|
|
Enige takken van de (van) Jaersma's laatste wijziging zaterdag 21 april 2018De familie Jaarsma te Holwerd gold als adellijk. Zij behoorde tot de kleine hoofdelingen en stierf in de vroege 17de eeuw uit. Op kaarten van 1622 en 1664 wordt Jaersma nog een edele state genoemd, op die van 1718 niet meer. De boerderij lag in 1832 en ook nu nog binnen een ruime gracht.
In het Aardrijkskundig woordenboek van Abraham Jacob van der Aa (Amsterdam 6 dec. 1792 - Gorinchem 21 maart 1857), dat tussen 1839 en 1851 in 13 delen verscheen), staat: Jaarsma, voormalige state in de provincie Friesland, kwartier Oostergoo, grieternij West-Dongeradeel, arrondisement en 4 uur ten. N. O. van Leeuwarden, kanton en 5 mininuten ten Z. W. van Holwerd, waartoe zij behoorde. Ter plaatse, waar zij gestaan heeft, ziet men thans eenen landhoeve. De daartoe behoord hebbende gronden, beslaande eene oppervlakte van 28 bund. 29 v. r., worden thans in eigendom bezeten door de erven A. G. de Boer, woonachtig te Holwerd .
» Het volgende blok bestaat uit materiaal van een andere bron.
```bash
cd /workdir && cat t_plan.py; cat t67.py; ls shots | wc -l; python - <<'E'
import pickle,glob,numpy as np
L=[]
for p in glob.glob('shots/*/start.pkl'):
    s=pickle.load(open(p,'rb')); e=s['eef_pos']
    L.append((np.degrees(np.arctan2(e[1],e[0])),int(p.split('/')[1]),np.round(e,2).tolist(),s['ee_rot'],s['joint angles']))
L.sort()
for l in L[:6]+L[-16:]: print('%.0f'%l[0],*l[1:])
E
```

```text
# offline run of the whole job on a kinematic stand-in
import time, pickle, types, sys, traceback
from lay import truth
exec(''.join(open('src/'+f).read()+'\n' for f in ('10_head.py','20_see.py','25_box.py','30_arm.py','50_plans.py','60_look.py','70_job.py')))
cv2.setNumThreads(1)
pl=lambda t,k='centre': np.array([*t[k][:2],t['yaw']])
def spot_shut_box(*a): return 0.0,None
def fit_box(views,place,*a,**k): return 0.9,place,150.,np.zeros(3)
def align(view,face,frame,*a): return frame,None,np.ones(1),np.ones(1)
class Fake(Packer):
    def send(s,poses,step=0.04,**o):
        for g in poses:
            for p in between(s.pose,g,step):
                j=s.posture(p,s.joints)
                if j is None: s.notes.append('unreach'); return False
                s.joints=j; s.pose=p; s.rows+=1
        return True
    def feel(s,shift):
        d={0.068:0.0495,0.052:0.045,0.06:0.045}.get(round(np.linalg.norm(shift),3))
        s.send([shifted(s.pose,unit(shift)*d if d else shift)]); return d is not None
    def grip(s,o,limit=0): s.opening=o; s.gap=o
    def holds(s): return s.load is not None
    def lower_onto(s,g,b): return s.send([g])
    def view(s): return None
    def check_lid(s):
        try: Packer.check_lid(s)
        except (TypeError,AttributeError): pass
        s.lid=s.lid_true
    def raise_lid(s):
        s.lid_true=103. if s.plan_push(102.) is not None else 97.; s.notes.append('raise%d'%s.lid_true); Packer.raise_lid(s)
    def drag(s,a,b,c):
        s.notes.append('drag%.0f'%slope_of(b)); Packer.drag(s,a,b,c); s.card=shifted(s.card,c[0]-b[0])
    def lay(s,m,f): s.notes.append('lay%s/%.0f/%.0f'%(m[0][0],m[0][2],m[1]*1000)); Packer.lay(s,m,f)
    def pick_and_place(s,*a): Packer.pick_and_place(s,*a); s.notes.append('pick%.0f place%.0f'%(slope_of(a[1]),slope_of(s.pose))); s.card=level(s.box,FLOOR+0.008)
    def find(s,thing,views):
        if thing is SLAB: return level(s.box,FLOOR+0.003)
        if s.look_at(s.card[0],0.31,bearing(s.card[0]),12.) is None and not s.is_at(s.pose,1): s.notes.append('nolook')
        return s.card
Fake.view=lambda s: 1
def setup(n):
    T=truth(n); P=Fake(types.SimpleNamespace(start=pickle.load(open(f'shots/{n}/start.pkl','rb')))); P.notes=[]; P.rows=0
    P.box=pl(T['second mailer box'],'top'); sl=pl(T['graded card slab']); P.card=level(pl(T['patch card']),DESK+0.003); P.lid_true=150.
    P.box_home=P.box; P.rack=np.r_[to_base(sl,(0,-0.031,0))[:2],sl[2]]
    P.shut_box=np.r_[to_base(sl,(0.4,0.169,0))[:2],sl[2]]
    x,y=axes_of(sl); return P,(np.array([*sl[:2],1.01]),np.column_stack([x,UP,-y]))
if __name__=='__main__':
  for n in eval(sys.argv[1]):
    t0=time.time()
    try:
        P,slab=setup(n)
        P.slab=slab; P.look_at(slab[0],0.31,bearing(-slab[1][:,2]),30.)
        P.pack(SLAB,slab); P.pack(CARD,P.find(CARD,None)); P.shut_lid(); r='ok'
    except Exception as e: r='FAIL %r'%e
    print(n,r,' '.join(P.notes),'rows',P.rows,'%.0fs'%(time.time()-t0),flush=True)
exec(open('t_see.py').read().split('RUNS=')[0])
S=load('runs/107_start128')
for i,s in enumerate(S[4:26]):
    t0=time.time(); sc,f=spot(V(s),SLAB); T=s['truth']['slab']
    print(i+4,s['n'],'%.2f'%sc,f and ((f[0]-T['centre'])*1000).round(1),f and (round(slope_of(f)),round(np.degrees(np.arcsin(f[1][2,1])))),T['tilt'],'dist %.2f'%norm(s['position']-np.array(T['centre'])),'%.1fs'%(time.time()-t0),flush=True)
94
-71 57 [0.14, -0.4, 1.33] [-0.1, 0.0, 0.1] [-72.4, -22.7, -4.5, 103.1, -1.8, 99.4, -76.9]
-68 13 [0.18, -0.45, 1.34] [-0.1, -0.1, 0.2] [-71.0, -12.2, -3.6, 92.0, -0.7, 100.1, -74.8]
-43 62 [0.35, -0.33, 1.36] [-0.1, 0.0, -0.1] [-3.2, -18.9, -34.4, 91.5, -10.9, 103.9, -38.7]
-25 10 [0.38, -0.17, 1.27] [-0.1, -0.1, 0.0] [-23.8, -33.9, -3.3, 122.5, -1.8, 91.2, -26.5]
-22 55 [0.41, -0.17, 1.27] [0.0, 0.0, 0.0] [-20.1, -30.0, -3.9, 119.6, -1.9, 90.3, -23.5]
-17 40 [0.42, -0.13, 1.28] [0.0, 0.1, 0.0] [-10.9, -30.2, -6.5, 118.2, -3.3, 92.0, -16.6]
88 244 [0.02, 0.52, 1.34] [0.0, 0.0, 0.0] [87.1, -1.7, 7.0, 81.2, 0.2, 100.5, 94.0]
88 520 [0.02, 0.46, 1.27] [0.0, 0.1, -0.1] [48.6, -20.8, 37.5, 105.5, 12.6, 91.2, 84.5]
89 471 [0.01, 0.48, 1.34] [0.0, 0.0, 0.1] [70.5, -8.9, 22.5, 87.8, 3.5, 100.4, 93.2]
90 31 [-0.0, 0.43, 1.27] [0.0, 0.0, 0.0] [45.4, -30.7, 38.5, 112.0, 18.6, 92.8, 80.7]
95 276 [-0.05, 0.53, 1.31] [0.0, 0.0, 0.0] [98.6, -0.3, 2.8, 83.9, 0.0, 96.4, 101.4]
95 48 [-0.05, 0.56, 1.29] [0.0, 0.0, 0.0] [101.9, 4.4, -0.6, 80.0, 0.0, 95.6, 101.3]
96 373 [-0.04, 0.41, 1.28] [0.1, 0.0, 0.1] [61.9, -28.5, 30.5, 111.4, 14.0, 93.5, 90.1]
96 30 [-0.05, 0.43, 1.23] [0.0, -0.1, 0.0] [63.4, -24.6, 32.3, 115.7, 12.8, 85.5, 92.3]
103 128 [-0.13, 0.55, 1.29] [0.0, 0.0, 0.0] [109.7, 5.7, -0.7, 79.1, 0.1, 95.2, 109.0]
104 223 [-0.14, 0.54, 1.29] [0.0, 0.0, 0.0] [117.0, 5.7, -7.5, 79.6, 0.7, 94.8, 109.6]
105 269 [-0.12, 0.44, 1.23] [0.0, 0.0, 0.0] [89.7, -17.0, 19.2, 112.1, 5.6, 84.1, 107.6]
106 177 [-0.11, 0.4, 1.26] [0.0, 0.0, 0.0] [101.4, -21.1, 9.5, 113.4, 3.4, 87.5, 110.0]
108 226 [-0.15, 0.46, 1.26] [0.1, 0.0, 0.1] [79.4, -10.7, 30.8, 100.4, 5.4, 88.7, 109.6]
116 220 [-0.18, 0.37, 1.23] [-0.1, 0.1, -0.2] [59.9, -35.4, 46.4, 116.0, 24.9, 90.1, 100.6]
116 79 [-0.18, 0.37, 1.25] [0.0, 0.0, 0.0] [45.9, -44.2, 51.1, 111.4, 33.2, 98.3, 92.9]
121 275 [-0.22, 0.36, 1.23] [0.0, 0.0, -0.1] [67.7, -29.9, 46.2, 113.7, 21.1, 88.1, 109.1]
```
Van de hierboven weergegeven wapens is het tweede het wapen van de familie Jaersma dat is afgebeeld in: Héraldique - Armorial de J.B. RIETSTAP. Daarin wordt het als volgt omschreven: D'argent, à une croix de Lorraine de sable, posée au centre d'une couronne d'épines de sinople, acc. en chef d'une étoile d'or et en pointe d'une rose de gueules. De linkerzijde bestaat uit een halve adelaar van het wapen van Friesland. In de rechterzijde staat het patriarchaal kruis, ook wel Lotharingskruis of Tempelierskruis genoemd omringt door de lijdenskroon of martelaarskroon: dooreengevlochten doornentakken. Daar boven een gouden ster. Aan de onderzijde een geopende bloem (roos). Het 1e en 3e wapen komen volgens het Wapen en Vlaggenboek van HESMAN omstreeks 1708 voor. Het 3e wapen is van de Jaarsma's uit Kollum. Het 4e wapen komt voor in het Stamboek van den Frieschen adel, uitgegeven in 1846
Hierboven zijn de wapens van het echtpaar Vrouck van Popma (links) en haar overleden man Eelse van Jaersma (rechts) in een gevelsteen uit 1664 weergegeven. Deze steen bevindt zich boven de deur van het Popmagasthuis aan de Kleine Buren 19 te Wergea. Over dit gasthuis is meer te lezen in het boek "Friese Hofjes". Bij het Jaersma-wapen valt op dat deze Friese-adelaar betekent dat de voerder van dit wapen een ambt bekleedt onder het gezag van de Duitse keizer. Hieruit zou je kunnen vaststellen dat Aelze Sipkes van Jaersma (overleden in 1620), de man van Frouck Tietesdr.van Popma (overleden in 1664), en hun zoon Sipko (Sipke) Aelzes van Jaersma niet meer een ambt bekleden onder de keizer, wat gezien de tijd van dit wapen en het model logisch is. De ster betekent dat de eigenaar een bestuurlijk ambt bekleedt zoals grietman, rechter of lid van de raad van State. Het kruis is uiteraard een verwijzing naar hun geloof (en mogelijke de geestlijken binnen de familie (Sipke (Cyprianus) van Jaersma en Ritske van Jaersma). De bloem (klaproos) betekent dat het landeigenaren waren. Hun dochter Maria overlijdt in 1645 op ca 25 jarige leeftijd. Naar aanleiding daarvan dicht J. Nicolai in die tijd een Rouwklacht (zie linker kolom). Uit Noord-Nederland en de Kruistogten door Mr J.Dirks (1841): In de kroniek van Otto Scharlensis vindt men een uitvoerig verhaal van de Friesche Edelen die deelnamen aan de kruistocht om Jeruzalem op 15-07-1099 in te nemen. Daarin wordt verteld: "by den veltschryver ende dienaer van (Eelke) Lyauckama (geheten Wilcko Jaersma) was opgetekend, te weten hoe lange sy op yeder plaetse vertoeft en gelegen hadden . . . "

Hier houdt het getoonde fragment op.